Ich habe meine Vergangenheit im Detail vergessen. Dies wird mir bewusst, wenn ich alte Schulfreunde wieder treffe. Manchmal muss ich lange in meinen Erinnerungen kramen, um die Geschichten, die sie gerade zu besten gegeben haben, wieder zu finden. Manchmal krame ich vergeblich. Oder das, was sich mir nach längerem Suchen zeigt ist nur noch schattenhaft in Schemen für mich erkennbar.

Meine Zukunft liegt in der Hand der Führung. Mehr kann ich nicht sagen. Hämisch kann man mir entgegnen: „Du wirst dann schon sehen, im Alter, wenn die Rente nicht reicht!“ Das muss mir egal sein. Denn es ist die Führung, die über mein Leben bestimmt. Die „Führung“ ist der Kreis. Ihm gebe ich mich hin. Auf ihm schreite ich im Sinn. So weiß ich nicht was war und so weiß ich nicht was wird. Nach zehn Jahren habe ich einen anderen Abschnitt des Kreises betreten. Nun erwarte ich voller ruhiger Freude das, was kommen mag.

Es gibt ein Naturvolk – den Namen habe ich leider vergessen – das keinen detaillierten Zeitbegriff hat. Wenn sich zwei Menschen dieses Volkes für dann und dann dort und dort verabreden, dann kann es sein, dass einer von ihnen mehrere Wochen am Treffpunkt auf den anderen wartet. So vage ist ihr Zeitbegriff. Es ist für den Wartenden kein Problem. Er wartet in Muße, bis sein Freund eintrifft. Vielleicht wartet er gar nicht und selbst dieser Begriff ist ihm fremd.

Warum ist es für ihn kein Problem? Warum ist es vielleicht gar kein Warten für ihn? Es ist für ihn kein Problem, weil er von einem Ort weg ging, an dem er versorgt war und nun ebenfalls an einem Ort ist, an dem er gleichermaßen versorgt ist. Er kann hier oder dort jagen, hat Wasser und kann in Sicherheit seine Zeit verbringen und in Ruhe schlafen. Da er nicht mehr benötigt und das Leben von ihn nicht mehr abfordert – nicht einmal einen festen Zeitbegriff fordert es – ist er hier und dort geborgen und es ist ihm gleich, wo er sich gerade befindet. Er ist im Paradies.

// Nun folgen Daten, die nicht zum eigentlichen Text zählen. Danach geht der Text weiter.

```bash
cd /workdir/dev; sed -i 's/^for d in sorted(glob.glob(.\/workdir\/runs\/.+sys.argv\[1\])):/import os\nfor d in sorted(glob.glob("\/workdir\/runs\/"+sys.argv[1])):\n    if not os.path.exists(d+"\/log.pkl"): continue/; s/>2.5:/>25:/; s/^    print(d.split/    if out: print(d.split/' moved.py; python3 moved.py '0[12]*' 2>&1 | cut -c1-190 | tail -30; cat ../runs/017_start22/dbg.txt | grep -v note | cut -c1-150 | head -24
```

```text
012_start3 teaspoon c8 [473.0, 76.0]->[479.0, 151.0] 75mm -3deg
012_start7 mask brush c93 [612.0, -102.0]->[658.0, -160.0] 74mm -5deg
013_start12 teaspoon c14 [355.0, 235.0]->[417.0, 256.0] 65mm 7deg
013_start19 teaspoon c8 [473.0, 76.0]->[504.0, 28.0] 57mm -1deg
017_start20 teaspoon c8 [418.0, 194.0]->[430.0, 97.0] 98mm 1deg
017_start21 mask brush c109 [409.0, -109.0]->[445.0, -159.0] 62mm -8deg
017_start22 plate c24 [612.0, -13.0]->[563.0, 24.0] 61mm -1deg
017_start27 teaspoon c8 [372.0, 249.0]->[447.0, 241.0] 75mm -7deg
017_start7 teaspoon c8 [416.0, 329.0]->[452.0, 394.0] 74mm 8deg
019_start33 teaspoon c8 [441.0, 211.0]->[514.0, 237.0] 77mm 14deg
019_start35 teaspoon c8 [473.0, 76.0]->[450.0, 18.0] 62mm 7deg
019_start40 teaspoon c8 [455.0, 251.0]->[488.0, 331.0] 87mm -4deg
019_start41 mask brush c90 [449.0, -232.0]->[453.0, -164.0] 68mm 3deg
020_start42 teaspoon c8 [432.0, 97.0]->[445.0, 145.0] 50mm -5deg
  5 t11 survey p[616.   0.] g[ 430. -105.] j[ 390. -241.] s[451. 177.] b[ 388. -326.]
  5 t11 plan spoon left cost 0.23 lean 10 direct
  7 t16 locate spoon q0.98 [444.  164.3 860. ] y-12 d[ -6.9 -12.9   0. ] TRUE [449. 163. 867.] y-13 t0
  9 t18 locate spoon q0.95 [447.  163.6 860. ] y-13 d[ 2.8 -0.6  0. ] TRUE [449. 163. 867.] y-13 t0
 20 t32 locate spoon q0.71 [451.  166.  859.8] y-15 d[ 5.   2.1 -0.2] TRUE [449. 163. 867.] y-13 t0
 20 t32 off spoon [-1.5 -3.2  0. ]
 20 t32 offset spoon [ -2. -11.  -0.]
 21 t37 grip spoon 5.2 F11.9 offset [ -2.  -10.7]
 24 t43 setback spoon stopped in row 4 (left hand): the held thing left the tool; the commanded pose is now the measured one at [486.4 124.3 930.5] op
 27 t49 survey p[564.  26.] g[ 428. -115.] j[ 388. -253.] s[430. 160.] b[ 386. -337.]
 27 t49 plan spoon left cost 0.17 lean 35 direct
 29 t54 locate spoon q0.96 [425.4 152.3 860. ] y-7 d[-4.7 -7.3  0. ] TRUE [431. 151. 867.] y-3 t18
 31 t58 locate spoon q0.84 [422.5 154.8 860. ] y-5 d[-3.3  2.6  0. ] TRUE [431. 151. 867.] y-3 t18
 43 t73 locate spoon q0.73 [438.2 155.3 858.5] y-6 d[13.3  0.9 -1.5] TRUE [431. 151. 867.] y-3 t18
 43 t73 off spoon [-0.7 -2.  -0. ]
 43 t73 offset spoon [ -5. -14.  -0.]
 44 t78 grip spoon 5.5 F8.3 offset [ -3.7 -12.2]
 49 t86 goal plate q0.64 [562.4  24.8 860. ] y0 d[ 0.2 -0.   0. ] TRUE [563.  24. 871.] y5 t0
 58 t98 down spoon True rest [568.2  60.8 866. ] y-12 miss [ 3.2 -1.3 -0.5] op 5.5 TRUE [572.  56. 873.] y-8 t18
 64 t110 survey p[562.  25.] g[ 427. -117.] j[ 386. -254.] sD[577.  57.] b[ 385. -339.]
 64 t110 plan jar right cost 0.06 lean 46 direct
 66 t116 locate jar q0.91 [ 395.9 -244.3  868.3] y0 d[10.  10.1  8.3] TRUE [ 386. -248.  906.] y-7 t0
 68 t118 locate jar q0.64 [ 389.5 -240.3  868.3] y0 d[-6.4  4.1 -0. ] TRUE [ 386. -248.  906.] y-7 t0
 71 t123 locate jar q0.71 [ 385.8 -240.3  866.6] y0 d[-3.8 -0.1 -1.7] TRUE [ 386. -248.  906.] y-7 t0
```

Hier oder dort.

Wir meinen die ganze Zeit, dass immer etwas kommen muss. Wir müssen immer Warten, weil immer etwas passieren muss. So viel ist um uns und in unseren Herzen. Wir haben immer die Hoffnung, dass wenn dann endlich einmal alles passiert ist, wir dann endlich im Paradies sind. Wir sehen nicht, dass dieses Jagen nach und dieses ungeduldige Warten auf etwas genau das ist, was uns vom Paradies getrennt hält.

Niemals darf der Schmerz uns leiten. Unser Handeln erwächst aus dem angstlosen Wissen um unsere Geborgenheit im Sinn, um unsere Beseeltheit und um die ewige Einheit von allem. Wir handeln immer in Liebe zu allem und jedem. Es existiert keine innere Trennung. Niemals darf der Schmerz allein uns leiten.